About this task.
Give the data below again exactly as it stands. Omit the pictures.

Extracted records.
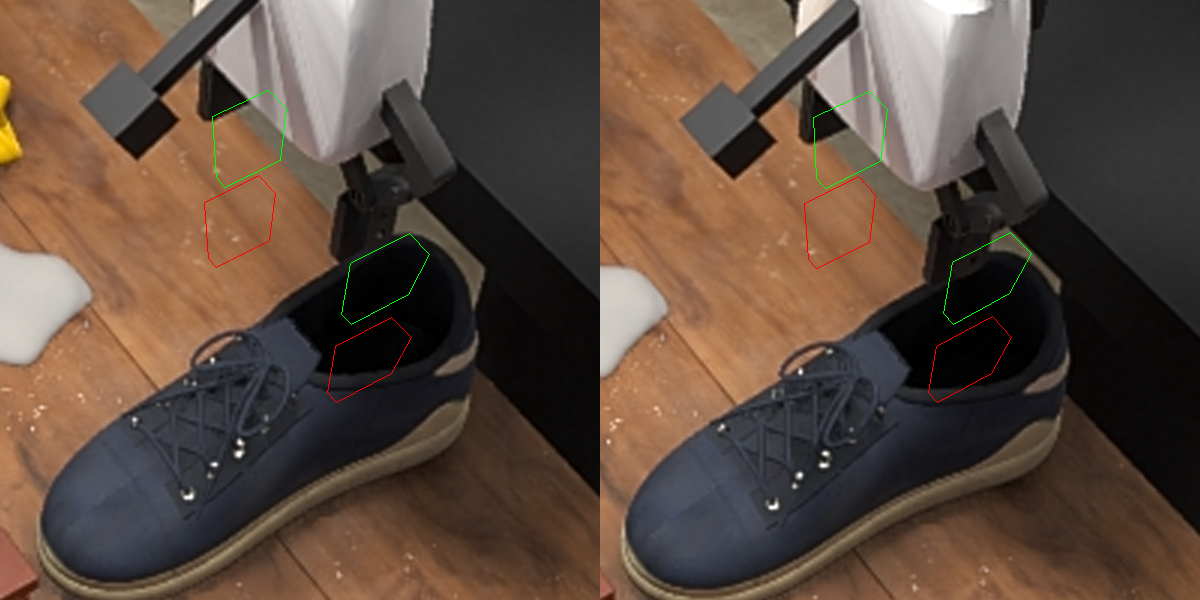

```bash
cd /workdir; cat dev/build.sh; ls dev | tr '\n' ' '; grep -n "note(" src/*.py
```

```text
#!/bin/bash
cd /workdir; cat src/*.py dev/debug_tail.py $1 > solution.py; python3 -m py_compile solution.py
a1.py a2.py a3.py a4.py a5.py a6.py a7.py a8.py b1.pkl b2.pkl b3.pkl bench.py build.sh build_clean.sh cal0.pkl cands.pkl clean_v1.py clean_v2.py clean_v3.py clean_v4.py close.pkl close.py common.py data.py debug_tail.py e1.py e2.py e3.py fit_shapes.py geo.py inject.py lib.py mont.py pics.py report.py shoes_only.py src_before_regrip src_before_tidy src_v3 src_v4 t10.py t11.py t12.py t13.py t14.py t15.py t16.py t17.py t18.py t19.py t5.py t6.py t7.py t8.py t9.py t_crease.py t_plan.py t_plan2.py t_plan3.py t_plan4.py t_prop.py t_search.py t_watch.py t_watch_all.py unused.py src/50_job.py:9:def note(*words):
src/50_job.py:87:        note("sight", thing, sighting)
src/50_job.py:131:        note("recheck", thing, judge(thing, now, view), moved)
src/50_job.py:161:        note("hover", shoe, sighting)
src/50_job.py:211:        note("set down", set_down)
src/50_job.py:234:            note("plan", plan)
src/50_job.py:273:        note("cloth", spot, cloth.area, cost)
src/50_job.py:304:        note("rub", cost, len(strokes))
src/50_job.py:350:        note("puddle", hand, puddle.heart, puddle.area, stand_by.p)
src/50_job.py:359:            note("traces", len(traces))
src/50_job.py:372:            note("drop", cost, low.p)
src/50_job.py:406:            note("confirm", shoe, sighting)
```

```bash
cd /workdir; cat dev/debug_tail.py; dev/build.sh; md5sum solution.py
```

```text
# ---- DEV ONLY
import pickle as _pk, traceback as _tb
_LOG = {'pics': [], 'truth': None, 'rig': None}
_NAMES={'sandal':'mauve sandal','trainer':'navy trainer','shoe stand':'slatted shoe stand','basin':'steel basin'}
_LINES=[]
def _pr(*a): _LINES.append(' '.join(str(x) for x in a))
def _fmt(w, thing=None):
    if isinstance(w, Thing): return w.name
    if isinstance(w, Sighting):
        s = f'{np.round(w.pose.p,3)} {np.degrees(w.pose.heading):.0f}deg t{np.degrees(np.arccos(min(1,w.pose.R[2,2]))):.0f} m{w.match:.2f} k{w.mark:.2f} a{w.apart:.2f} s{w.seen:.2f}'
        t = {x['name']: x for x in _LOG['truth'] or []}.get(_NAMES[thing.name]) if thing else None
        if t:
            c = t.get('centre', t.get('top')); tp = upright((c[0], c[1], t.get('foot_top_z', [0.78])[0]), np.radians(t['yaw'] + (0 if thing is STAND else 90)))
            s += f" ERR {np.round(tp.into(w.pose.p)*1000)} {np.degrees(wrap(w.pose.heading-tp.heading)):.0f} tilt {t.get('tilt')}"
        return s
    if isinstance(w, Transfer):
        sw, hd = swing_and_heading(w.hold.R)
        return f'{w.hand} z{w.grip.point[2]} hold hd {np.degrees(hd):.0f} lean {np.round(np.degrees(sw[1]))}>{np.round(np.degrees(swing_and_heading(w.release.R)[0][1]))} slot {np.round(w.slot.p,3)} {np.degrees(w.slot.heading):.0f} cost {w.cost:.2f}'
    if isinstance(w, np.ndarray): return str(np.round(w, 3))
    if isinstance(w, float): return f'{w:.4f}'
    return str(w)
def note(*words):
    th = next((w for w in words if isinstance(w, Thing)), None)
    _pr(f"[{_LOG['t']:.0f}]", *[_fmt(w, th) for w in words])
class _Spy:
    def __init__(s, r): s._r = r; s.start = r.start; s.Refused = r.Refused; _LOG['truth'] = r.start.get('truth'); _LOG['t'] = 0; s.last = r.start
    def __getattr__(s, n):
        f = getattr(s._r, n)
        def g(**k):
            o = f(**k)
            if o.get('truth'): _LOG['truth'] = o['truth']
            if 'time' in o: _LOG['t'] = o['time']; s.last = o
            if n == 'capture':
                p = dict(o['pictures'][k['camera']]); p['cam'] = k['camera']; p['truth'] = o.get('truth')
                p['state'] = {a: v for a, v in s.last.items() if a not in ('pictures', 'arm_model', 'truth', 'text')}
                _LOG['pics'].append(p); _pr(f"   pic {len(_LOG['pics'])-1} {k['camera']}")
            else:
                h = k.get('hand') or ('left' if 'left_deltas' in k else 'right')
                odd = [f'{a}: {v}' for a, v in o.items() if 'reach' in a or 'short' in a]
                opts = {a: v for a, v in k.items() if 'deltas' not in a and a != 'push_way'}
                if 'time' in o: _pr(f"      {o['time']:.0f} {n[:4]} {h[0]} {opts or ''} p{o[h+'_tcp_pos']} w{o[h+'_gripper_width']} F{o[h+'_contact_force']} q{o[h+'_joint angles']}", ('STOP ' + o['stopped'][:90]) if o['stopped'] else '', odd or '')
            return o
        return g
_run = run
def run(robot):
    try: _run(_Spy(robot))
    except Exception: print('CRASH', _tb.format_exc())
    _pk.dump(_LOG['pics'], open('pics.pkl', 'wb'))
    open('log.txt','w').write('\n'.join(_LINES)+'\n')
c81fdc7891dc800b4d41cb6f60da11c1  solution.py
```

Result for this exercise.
```bash
cd /workdir; cat dev/build.sh; ls dev | tr '\n' ' '; grep -n "note(" src/*.py
```

```text
#!/bin/bash
cd /workdir; cat src/*.py dev/debug_tail.py $1 > solution.py; python3 -m py_compile solution.py
a1.py a2.py a3.py a4.py a5.py a6.py a7.py a8.py b1.pkl b2.pkl b3.pkl bench.py build.sh build_clean.sh cal0.pkl cands.pkl clean_v1.py clean_v2.py clean_v3.py clean_v4.py close.pkl close.py common.py data.py debug_tail.py e1.py e2.py e3.py fit_shapes.py geo.py inject.py lib.py mont.py pics.py report.py shoes_only.py src_before_regrip src_before_tidy src_v3 src_v4 t10.py t11.py t12.py t13.py t14.py t15.py t16.py t17.py t18.py t19.py t5.py t6.py t7.py t8.py t9.py t_crease.py t_plan.py t_plan2.py t_plan3.py t_plan4.py t_prop.py t_search.py t_watch.py t_watch_all.py unused.py src/50_job.py:9:def note(*words):
src/50_job.py:87:        note("sight", thing, sighting)
src/50_job.py:131:        note("recheck", thing, judge(thing, now, view), moved)
src/50_job.py:161:        note("hover", shoe, sighting)
src/50_job.py:211:        note("set down", set_down)
src/50_job.py:234:            note("plan", plan)
src/50_job.py:273:        note("cloth", spot, cloth.area, cost)
src/50_job.py:304:        note("rub", cost, len(strokes))
src/50_job.py:350:        note("puddle", hand, puddle.heart, puddle.area, stand_by.p)
src/50_job.py:359:            note("traces", len(traces))
src/50_job.py:372:            note("drop", cost, low.p)
src/50_job.py:406:            note("confirm", shoe, sighting)
```

```bash
cd /workdir; cat dev/debug_tail.py; dev/build.sh; md5sum solution.py
```

```text
# ---- DEV ONLY
import pickle as _pk, traceback as _tb
_LOG = {'pics': [], 'truth': None, 'rig': None}
_NAMES={'sandal':'mauve sandal','trainer':'navy trainer','shoe stand':'slatted shoe stand','basin':'steel basin'}
_LINES=[]
def _pr(*a): _LINES.append(' '.join(str(x) for x in a))
def _fmt(w, thing=None):
    if isinstance(w, Thing): return w.name
    if isinstance(w, Sighting):
        s = f'{np.round(w.pose.p,3)} {np.degrees(w.pose.heading):.0f}deg t{np.degrees(np.arccos(min(1,w.pose.R[2,2]))):.0f} m{w.match:.2f} k{w.mark:.2f} a{w.apart:.2f} s{w.seen:.2f}'
        t = {x['name']: x for x in _LOG['truth'] or []}.get(_NAMES[thing.name]) if thing else None
        if t:
            c = t.get('centre', t.get('top')); tp = upright((c[0], c[1], t.get('foot_top_z', [0.78])[0]), np.radians(t['yaw'] + (0 if thing is STAND else 90)))
            s += f" ERR {np.round(tp.into(w.pose.p)*1000)} {np.degrees(wrap(w.pose.heading-tp.heading)):.0f} tilt {t.get('tilt')}"
        return s
    if isinstance(w, Transfer):
        sw, hd = swing_and_heading(w.hold.R)
        return f'{w.hand} z{w.grip.point[2]} hold hd {np.degrees(hd):.0f} lean {np.round(np.degrees(sw[1]))}>{np.round(np.degrees(swing_and_heading(w.release.R)[0][1]))} slot {np.round(w.slot.p,3)} {np.degrees(w.slot.heading):.0f} cost {w.cost:.2f}'
    if isinstance(w, np.ndarray): return str(np.round(w, 3))
    if isinstance(w, float): return f'{w:.4f}'
    return str(w)
def note(*words):
    th = next((w for w in words if isinstance(w, Thing)), None)
    _pr(f"[{_LOG['t']:.0f}]", *[_fmt(w, th) for w in words])
class _Spy:
    def __init__(s, r): s._r = r; s.start = r.start; s.Refused = r.Refused; _LOG['truth'] = r.start.get('truth'); _LOG['t'] = 0; s.last = r.start
    def __getattr__(s, n):
        f = getattr(s._r, n)
        def g(**k):
            o = f(**k)
            if o.get('truth'): _LOG['truth'] = o['truth']
            if 'time' in o: _LOG['t'] = o['time']; s.last = o
            if n == 'capture':
                p = dict(o['pictures'][k['camera']]); p['cam'] = k['camera']; p['truth'] = o.get('truth')
                p['state'] = {a: v for a, v in s.last.items() if a not in ('pictures', 'arm_model', 'truth', 'text')}
                _LOG['pics'].append(p); _pr(f"   pic {len(_LOG['pics'])-1} {k['camera']}")
            else:
                h = k.get('hand') or ('left' if 'left_deltas' in k else 'right')
                odd = [f'{a}: {v}' for a, v in o.items() if 'reach' in a or 'short' in a]
                opts = {a: v for a, v in k.items() if 'deltas' not in a and a != 'push_way'}
                if 'time' in o: _pr(f"      {o['time']:.0f} {n[:4]} {h[0]} {opts or ''} p{o[h+'_tcp_pos']} w{o[h+'_gripper_width']} F{o[h+'_contact_force']} q{o[h+'_joint angles']}", ('STOP ' + o['stopped'][:90]) if o['stopped'] else '', odd or '')
            return o
        return g
_run = run
def run(robot):
    try: _run(_Spy(robot))
    except Exception: print('CRASH', _tb.format_exc())
    _pk.dump(_LOG['pics'], open('pics.pkl', 'wb'))
    open('log.txt','w').write('\n'.join(_LINES)+'\n')
c81fdc7891dc800b4d41cb6f60da11c1  solution.py
```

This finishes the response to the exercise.